Here's a followup 4M exchange between me and Jason, who's started digging into EXBD's Moat and Management. He's done a great job so far, but there's still more work to do. See below.
From: Jason Moore
Date: Aug 23, 2005To: phil town
Phil,
Some tidbits that I have come across from an independent website dedicated to providing information about companies for prospective employees. This pertains to both CEB's management and, more importantly, its culture (what I believe to be their largest Moat).
"There is a great deal of diversity along gender, race, and cultural lines. The only common equalizer is a fine (read: expensive) undergraduate education. Everyone studied abroad, everyone had top-name internships, and everyone keeps up with the news, current political situation, etc."
So basically, there is no discrimination that is going to get you in trouble, but much like Microsoft and Google, you will be judged when walking in the door.

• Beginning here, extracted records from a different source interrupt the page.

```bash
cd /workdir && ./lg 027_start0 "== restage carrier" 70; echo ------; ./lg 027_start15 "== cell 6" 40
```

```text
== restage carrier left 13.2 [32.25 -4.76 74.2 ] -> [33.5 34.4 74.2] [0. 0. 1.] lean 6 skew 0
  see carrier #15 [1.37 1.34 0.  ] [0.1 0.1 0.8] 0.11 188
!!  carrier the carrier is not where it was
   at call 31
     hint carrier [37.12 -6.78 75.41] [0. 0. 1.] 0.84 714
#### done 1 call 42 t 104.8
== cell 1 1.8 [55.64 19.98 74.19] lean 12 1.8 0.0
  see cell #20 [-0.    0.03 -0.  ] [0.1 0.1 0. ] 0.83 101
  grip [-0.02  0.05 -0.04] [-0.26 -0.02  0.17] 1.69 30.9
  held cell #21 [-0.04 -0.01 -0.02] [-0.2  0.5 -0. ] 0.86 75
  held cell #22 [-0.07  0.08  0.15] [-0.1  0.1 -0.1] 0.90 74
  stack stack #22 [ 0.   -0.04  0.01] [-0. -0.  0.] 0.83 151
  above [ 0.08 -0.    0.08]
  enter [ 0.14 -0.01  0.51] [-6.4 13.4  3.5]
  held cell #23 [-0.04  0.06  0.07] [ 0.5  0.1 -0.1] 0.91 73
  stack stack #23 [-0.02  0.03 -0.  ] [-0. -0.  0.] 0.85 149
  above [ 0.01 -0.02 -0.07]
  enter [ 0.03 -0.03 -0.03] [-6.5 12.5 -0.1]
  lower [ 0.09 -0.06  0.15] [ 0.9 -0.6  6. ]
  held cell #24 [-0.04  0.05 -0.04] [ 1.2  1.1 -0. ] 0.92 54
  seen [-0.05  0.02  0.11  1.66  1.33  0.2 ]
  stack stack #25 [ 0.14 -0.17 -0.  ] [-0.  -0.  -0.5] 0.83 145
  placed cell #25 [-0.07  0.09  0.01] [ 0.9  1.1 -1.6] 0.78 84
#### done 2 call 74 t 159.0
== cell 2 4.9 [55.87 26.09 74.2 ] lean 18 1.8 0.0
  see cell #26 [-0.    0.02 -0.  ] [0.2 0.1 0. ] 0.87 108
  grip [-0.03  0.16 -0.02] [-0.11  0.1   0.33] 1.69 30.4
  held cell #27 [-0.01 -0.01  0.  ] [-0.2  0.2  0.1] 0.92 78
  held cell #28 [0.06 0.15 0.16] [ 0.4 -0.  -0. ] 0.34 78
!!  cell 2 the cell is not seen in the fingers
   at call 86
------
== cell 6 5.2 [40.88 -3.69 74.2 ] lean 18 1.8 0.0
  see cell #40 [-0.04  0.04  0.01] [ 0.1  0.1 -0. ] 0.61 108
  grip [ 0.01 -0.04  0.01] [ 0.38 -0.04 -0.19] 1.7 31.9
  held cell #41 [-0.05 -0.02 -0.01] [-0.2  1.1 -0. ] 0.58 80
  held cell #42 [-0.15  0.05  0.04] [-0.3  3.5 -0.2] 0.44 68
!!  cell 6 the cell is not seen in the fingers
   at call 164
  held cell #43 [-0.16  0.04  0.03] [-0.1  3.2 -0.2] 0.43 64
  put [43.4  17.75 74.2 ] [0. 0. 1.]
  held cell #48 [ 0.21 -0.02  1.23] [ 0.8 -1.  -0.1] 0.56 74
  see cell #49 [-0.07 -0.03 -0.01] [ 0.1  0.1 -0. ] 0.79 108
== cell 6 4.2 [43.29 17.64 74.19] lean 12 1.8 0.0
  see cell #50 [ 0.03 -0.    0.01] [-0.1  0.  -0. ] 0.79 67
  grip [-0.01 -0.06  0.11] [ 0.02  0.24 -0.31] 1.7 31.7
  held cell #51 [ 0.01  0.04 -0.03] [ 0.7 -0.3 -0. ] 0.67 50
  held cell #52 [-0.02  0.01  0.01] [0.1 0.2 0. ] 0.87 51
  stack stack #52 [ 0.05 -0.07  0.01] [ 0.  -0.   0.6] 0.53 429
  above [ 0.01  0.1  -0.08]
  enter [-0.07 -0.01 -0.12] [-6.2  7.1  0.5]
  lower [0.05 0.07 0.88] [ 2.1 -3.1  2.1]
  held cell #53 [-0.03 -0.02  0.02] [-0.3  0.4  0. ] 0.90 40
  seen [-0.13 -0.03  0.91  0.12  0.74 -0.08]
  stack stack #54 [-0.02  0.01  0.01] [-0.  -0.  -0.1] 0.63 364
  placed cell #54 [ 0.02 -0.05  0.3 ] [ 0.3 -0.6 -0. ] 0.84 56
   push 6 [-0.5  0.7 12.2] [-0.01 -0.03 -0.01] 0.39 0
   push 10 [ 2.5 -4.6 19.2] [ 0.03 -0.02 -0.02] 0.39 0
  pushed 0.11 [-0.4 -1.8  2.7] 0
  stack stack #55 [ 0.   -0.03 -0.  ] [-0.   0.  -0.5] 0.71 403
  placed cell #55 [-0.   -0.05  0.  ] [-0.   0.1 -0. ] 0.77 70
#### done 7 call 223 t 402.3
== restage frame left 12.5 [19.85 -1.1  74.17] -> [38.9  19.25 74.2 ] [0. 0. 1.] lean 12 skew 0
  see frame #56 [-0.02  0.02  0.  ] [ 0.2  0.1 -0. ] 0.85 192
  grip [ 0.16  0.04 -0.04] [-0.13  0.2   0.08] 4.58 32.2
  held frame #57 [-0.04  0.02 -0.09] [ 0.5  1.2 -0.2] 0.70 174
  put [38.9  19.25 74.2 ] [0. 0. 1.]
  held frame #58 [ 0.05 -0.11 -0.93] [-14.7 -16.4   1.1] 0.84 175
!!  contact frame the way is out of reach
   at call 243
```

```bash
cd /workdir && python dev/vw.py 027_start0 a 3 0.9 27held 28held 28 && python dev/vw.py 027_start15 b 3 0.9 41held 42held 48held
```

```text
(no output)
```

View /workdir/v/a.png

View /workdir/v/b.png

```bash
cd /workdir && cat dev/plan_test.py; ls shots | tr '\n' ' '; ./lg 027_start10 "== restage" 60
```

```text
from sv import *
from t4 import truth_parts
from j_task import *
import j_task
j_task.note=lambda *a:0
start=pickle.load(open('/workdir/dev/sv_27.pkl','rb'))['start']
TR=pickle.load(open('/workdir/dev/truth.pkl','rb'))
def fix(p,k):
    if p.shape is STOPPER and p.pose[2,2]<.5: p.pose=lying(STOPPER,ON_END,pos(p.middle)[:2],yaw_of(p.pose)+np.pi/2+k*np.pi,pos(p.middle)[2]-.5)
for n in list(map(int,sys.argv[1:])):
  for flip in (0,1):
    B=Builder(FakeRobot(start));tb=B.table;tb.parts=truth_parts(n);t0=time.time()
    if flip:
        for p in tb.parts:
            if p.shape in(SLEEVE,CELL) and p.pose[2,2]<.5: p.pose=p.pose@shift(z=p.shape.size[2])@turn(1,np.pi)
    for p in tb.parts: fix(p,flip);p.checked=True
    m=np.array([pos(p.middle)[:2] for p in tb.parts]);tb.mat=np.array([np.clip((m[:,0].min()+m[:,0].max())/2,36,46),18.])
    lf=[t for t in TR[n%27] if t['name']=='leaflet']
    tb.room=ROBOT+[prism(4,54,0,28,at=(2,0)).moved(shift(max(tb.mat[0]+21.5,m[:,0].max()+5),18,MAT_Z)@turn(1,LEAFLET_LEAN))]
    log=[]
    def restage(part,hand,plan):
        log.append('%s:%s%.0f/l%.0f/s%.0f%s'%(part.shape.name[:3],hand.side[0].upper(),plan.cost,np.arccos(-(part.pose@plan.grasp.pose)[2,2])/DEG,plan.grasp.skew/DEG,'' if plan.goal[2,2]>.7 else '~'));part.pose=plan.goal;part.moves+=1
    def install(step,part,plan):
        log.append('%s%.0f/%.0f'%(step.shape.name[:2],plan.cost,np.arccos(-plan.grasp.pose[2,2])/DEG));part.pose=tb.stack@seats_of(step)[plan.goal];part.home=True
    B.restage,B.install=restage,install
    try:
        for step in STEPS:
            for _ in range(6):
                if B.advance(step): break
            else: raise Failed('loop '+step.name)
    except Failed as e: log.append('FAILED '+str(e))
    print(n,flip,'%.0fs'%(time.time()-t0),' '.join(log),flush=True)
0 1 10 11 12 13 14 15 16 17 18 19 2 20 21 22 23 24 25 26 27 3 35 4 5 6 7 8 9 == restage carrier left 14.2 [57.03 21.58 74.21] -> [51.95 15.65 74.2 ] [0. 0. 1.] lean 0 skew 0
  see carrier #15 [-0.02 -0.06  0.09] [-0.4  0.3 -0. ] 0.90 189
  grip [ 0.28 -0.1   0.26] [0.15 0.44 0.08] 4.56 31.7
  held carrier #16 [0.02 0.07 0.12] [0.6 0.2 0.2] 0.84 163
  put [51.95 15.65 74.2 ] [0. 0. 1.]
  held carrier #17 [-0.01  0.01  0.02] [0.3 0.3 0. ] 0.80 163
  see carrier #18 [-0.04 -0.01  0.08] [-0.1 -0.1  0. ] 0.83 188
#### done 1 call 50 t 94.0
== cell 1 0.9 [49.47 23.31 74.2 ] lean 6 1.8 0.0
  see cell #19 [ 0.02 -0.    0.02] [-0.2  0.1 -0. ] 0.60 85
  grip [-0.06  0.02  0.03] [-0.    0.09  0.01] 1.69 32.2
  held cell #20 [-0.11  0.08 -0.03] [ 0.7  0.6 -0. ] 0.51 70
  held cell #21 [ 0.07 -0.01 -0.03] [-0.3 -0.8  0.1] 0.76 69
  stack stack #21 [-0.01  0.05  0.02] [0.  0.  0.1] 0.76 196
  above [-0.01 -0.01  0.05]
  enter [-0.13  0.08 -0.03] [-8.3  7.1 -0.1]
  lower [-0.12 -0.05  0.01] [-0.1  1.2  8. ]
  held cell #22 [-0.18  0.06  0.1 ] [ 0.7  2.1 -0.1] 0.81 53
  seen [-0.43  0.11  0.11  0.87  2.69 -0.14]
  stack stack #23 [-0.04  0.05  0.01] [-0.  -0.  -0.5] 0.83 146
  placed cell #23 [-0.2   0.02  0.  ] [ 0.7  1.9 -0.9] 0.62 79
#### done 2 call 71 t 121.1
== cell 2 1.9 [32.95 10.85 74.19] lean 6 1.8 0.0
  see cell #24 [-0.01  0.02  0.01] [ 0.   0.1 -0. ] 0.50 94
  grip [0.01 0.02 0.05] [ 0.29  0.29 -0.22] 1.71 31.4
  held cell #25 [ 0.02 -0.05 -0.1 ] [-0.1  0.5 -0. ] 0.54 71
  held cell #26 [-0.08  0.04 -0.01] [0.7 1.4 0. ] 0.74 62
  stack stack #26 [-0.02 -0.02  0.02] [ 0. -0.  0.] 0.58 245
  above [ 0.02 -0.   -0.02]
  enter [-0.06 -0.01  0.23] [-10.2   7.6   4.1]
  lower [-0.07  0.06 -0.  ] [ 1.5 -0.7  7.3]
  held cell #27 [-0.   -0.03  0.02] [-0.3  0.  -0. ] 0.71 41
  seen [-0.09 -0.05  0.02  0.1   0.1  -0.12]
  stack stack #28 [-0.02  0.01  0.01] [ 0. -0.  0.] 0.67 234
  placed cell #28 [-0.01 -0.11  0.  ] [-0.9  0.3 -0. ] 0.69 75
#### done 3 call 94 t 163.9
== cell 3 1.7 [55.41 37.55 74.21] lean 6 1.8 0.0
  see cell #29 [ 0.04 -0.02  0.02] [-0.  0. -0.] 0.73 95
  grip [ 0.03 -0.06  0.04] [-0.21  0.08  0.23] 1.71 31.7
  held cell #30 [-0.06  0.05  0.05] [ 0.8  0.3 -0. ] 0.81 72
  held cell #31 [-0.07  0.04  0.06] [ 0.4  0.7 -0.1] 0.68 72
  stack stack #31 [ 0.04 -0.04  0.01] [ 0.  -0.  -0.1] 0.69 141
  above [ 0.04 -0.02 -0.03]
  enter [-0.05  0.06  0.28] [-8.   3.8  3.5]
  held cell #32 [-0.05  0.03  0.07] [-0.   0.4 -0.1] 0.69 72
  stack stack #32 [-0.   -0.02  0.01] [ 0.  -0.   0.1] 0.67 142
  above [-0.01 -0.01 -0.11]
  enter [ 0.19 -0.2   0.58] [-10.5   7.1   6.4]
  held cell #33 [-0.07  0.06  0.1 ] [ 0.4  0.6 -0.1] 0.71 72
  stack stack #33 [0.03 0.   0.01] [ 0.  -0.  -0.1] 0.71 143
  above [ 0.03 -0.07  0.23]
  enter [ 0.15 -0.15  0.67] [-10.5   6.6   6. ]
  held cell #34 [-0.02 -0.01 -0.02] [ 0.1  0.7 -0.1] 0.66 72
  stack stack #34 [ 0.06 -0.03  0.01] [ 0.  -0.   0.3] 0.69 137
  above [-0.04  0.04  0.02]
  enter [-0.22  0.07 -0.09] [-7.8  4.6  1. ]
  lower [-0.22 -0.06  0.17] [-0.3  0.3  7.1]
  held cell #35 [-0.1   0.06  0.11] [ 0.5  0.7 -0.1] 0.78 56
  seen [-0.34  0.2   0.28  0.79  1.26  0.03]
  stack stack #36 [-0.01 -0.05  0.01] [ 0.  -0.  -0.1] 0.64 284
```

"The firm's reach is wide, serving more than 70 percent of the Fortune 500 and more than half of the top 300 financial institutions worldwide. About 30 percent of the 2,143 companies it serves are based outside the U.S..... CEO Jay McGonigle has said that the firm's expansion plans will focus on Europe, followed by Japan."
Can we see any growth potential here? They have already proven their capabilities of functioning worldwide. Now it's just a matter of expansion. I compare this to Starbucks when it was moving from Seattle to Nationwide to Worldwide. The only problem is "Do Europeans want to pay $3 for burnt coffee?" But that's for another discussion.
"In 2003, the firm's client renewal rate was 90 percent; new member companies in 2003 included Dresdner Bank, Foot Locker, Google, IKEA International, Imperial Tobacco, InterActiveCorp, and Weight Watchers International."
Recognize any names from this pack? 90% retention of over 2,000 clients worldwide is just fun to think about.
"Washingtonian reports that on average, 25 percent of employees achieve promotion every six months."
Not much to comment here except that is extremely tempting to the best college graduates and seasoned veterans alike.
"These staffers usually have three years of experience at a consulting or law firm, an MBA or masters' in economics, and a track record of problem-solving, love of business content, writing and leadership."
So when did this crowd become "staffers"?
Some Q&A from quarterly conference call:
Q9. (Greg Cappelli, CSFB) You talked about hiring the best problem solvers and business builders. How much harder is it to recruit, if that is having an impact on what you are having to pay them and can you pass that on in price increases going forward?
A. (Tim Yost) We have been talking about the tightening of the labor market for awhile now. As you heard in 1Q, we put in place additional investments in the recruiting function to be sure we stay ahead of that market. Not really seeing tightening transfer into higher compensation expense, above what we had budgeted, we are seeing it in the front end of the pipeline the size of the pipelines and throughput and investments were to increase activity levels in pipeline in the form of additional recruiting staff and higher budgets to go after additional talent pools. Continuing to have great success from those, comfortable on hiring plan for 2005.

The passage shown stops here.